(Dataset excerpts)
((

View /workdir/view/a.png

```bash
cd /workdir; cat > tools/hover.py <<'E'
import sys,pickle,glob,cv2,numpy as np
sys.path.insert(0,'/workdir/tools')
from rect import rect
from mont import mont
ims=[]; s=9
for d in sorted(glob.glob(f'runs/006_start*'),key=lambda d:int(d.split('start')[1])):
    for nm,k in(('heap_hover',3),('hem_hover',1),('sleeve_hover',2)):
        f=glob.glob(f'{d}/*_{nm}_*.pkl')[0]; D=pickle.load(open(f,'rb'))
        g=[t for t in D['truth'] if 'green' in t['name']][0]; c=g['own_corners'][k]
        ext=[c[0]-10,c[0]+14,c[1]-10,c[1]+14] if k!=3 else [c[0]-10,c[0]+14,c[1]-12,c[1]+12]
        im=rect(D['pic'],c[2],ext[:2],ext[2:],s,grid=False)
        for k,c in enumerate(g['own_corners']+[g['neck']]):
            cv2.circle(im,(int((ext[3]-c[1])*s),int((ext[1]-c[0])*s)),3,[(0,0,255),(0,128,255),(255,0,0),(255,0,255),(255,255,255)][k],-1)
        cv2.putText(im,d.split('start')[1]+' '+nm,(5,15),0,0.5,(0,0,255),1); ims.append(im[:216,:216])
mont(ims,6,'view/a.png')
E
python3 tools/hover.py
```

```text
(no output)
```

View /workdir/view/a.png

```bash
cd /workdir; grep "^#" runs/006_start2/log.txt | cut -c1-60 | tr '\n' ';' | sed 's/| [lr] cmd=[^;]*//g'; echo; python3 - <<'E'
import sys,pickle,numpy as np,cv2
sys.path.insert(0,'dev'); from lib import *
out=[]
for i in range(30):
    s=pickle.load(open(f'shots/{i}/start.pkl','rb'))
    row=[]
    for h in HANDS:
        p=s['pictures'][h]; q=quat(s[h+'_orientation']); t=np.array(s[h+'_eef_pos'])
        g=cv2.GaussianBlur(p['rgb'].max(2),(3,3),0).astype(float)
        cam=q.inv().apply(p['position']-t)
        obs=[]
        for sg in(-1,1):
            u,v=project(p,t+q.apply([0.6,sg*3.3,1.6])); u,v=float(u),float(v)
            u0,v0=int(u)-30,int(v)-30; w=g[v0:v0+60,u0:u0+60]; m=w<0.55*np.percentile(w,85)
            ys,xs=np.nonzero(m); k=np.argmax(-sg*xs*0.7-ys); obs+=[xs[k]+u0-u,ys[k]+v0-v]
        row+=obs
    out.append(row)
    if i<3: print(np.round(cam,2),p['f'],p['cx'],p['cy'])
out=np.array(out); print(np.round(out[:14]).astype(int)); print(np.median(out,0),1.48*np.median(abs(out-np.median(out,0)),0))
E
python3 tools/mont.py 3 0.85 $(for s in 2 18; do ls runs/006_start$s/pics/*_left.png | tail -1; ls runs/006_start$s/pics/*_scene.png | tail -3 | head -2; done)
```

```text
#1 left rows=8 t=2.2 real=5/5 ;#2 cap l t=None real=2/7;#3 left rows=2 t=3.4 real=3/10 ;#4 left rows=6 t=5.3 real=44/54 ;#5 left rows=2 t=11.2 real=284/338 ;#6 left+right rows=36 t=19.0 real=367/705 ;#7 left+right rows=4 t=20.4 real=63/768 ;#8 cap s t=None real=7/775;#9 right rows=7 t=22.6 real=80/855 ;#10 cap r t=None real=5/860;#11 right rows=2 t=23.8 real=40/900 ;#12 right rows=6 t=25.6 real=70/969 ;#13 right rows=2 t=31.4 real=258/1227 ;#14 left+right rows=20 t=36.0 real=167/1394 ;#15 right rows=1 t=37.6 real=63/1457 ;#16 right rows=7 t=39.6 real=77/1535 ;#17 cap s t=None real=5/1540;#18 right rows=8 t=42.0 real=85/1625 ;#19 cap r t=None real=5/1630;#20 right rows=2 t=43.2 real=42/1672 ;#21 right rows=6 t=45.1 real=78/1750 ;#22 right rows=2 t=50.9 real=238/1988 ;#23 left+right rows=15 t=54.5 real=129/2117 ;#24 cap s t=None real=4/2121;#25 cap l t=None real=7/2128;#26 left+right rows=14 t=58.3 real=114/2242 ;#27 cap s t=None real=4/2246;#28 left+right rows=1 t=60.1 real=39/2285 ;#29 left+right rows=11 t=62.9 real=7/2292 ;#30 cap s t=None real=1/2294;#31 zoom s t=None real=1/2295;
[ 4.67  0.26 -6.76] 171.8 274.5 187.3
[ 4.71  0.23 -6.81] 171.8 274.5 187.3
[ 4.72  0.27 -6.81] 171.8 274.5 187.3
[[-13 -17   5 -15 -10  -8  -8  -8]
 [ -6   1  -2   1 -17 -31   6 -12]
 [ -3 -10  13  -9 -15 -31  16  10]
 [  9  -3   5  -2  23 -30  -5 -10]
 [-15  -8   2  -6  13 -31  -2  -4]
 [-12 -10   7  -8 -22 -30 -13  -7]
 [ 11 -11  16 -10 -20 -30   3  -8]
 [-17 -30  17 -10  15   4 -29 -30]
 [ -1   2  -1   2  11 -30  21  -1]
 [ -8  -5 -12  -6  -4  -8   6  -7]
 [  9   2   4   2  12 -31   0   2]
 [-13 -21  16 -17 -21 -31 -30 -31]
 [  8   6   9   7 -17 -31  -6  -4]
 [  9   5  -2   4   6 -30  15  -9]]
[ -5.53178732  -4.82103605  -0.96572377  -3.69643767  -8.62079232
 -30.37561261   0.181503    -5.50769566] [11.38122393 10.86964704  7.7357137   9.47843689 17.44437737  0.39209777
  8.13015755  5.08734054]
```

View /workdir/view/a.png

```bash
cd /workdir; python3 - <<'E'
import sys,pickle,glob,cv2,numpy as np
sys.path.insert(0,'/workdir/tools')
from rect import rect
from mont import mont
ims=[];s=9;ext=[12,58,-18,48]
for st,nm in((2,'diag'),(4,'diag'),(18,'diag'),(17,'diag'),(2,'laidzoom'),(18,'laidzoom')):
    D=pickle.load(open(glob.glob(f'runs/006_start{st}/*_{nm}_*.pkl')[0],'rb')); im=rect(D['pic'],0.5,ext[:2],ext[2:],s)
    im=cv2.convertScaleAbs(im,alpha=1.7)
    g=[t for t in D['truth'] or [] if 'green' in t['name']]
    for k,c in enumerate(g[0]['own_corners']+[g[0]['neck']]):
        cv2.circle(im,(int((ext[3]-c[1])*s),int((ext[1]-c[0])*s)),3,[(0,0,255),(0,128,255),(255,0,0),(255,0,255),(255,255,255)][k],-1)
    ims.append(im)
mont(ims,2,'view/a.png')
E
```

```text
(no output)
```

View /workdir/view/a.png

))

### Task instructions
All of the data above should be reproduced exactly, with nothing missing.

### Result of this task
View /workdir/view/a.png

```bash
cd /workdir; cat > tools/hover.py <<'E'
import sys,pickle,glob,cv2,numpy as np
sys.path.insert(0,'/workdir/tools')
from rect import rect
from mont import mont
ims=[]; s=9
for d in sorted(glob.glob(f'runs/006_start*'),key=lambda d:int(d.split('start')[1])):
    for nm,k in(('heap_hover',3),('hem_hover',1),('sleeve_hover',2)):
        f=glob.glob(f'{d}/*_{nm}_*.pkl')[0]; D=pickle.load(open(f,'rb'))
        g=[t for t in D['truth'] if 'green' in t['name']][0]; c=g['own_corners'][k]
        ext=[c[0]-10,c[0]+14,c[1]-10,c[1]+14] if k!=3 else [c[0]-10,c[0]+14,c[1]-12,c[1]+12]
        im=rect(D['pic'],c[2],ext[:2],ext[2:],s,grid=False)
        for k,c in enumerate(g['own_corners']+[g['neck']]):
            cv2.circle(im,(int((ext[3]-c[1])*s),int((ext[1]-c[0])*s)),3,[(0,0,255),(0,128,255),(255,0,0),(255,0,255),(255,255,255)][k],-1)
        cv2.putText(im,d.split('start')[1]+' '+nm,(5,15),0,0.5,(0,0,255),1); ims.append(im[:216,:216])
mont(ims,6,'view/a.png')
E
python3 tools/hover.py
```

```text
(no output)
```

View /workdir/view/a.png

```bash
cd /workdir; grep "^#" runs/006_start2/log.txt | cut -c1-60 | tr '\n' ';' | sed 's/| [lr] cmd=[^;]*//g'; echo; python3 - <<'E'
import sys,pickle,numpy as np,cv2
sys.path.insert(0,'dev'); from lib import *
out=[]
for i in range(30):
    s=pickle.load(open(f'shots/{i}/start.pkl','rb'))
    row=[]
    for h in HANDS:
        p=s['pictures'][h]; q=quat(s[h+'_orientation']); t=np.array(s[h+'_eef_pos'])
        g=cv2.GaussianBlur(p['rgb'].max(2),(3,3),0).astype(float)
        cam=q.inv().apply(p['position']-t)
        obs=[]
        for sg in(-1,1):
            u,v=project(p,t+q.apply([0.6,sg*3.3,1.6])); u,v=float(u),float(v)
            u0,v0=int(u)-30,int(v)-30; w=g[v0:v0+60,u0:u0+60]; m=w<0.55*np.percentile(w,85)
            ys,xs=np.nonzero(m); k=np.argmax(-sg*xs*0.7-ys); obs+=[xs[k]+u0-u,ys[k]+v0-v]
        row+=obs
    out.append(row)
    if i<3: print(np.round(cam,2),p['f'],p['cx'],p['cy'])
out=np.array(out); print(np.round(out[:14]).astype(int)); print(np.median(out,0),1.48*np.median(abs(out-np.median(out,0)),0))
E
python3 tools/mont.py 3 0.85 $(for s in 2 18; do ls runs/006_start$s/pics/*_left.png | tail -1; ls runs/006_start$s/pics/*_scene.png | tail -3 | head -2; done)
```

```text
#1 left rows=8 t=2.2 real=5/5 ;#2 cap l t=None real=2/7;#3 left rows=2 t=3.4 real=3/10 ;#4 left rows=6 t=5.3 real=44/54 ;#5 left rows=2 t=11.2 real=284/338 ;#6 left+right rows=36 t=19.0 real=367/705 ;#7 left+right rows=4 t=20.4 real=63/768 ;#8 cap s t=None real=7/775;#9 right rows=7 t=22.6 real=80/855 ;#10 cap r t=None real=5/860;#11 right rows=2 t=23.8 real=40/900 ;#12 right rows=6 t=25.6 real=70/969 ;#13 right rows=2 t=31.4 real=258/1227 ;#14 left+right rows=20 t=36.0 real=167/1394 ;#15 right rows=1 t=37.6 real=63/1457 ;#16 right rows=7 t=39.6 real=77/1535 ;#17 cap s t=None real=5/1540;#18 right rows=8 t=42.0 real=85/1625 ;#19 cap r t=None real=5/1630;#20 right rows=2 t=43.2 real=42/1672 ;#21 right rows=6 t=45.1 real=78/1750 ;#22 right rows=2 t=50.9 real=238/1988 ;#23 left+right rows=15 t=54.5 real=129/2117 ;#24 cap s t=None real=4/2121;#25 cap l t=None real=7/2128;#26 left+right rows=14 t=58.3 real=114/2242 ;#27 cap s t=None real=4/2246;#28 left+right rows=1 t=60.1 real=39/2285 ;#29 left+right rows=11 t=62.9 real=7/2292 ;#30 cap s t=None real=1/2294;#31 zoom s t=None real=1/2295;
[ 4.67  0.26 -6.76] 171.8 274.5 187.3
[ 4.71  0.23 -6.81] 171.8 274.5 187.3
[ 4.72  0.27 -6.81] 171.8 274.5 187.3
[[-13 -17   5 -15 -10  -8  -8  -8]
 [ -6   1  -2   1 -17 -31   6 -12]
 [ -3 -10  13  -9 -15 -31  16  10]
 [  9  -3   5  -2  23 -30  -5 -10]
 [-15  -8   2  -6  13 -31  -2  -4]
 [-12 -10   7  -8 -22 -30 -13  -7]
 [ 11 -11  16 -10 -20 -30   3  -8]
 [-17 -30  17 -10  15   4 -29 -30]
 [ -1   2  -1   2  11 -30  21  -1]
 [ -8  -5 -12  -6  -4  -8   6  -7]
 [  9   2   4   2  12 -31   0   2]
 [-13 -21  16 -17 -21 -31 -30 -31]
 [  8   6   9   7 -17 -31  -6  -4]
 [  9   5  -2   4   6 -30  15  -9]]
[ -5.53178732  -4.82103605  -0.96572377  -3.69643767  -8.62079232
 -30.37561261   0.181503    -5.50769566] [11.38122393 10.86964704  7.7357137   9.47843689 17.44437737  0.39209777
  8.13015755  5.08734054]
```

View /workdir/view/a.png

```bash
cd /workdir; python3 - <<'E'
import sys,pickle,glob,cv2,numpy as np
sys.path.insert(0,'/workdir/tools')
from rect import rect
from mont import mont
ims=[];s=9;ext=[12,58,-18,48]
for st,nm in((2,'diag'),(4,'diag'),(18,'diag'),(17,'diag'),(2,'laidzoom'),(18,'laidzoom')):
    D=pickle.load(open(glob.glob(f'runs/006_start{st}/*_{nm}_*.pkl')[0],'rb')); im=rect(D['pic'],0.5,ext[:2],ext[2:],s)
    im=cv2.convertScaleAbs(im,alpha=1.7)
    g=[t for t in D['truth'] or [] if 'green' in t['name']]
    for k,c in enumerate(g[0]['own_corners']+[g[0]['neck']]):
        cv2.circle(im,(int((ext[3]-c[1])*s),int((ext[1]-c[0])*s)),3,[(0,0,255),(0,128,255),(255,0,0),(255,0,255),(255,255,255)][k],-1)
    ims.append(im)
mont(ims,2,'view/a.png')
E
```

```text
(no output)
```

View /workdir/view/a.png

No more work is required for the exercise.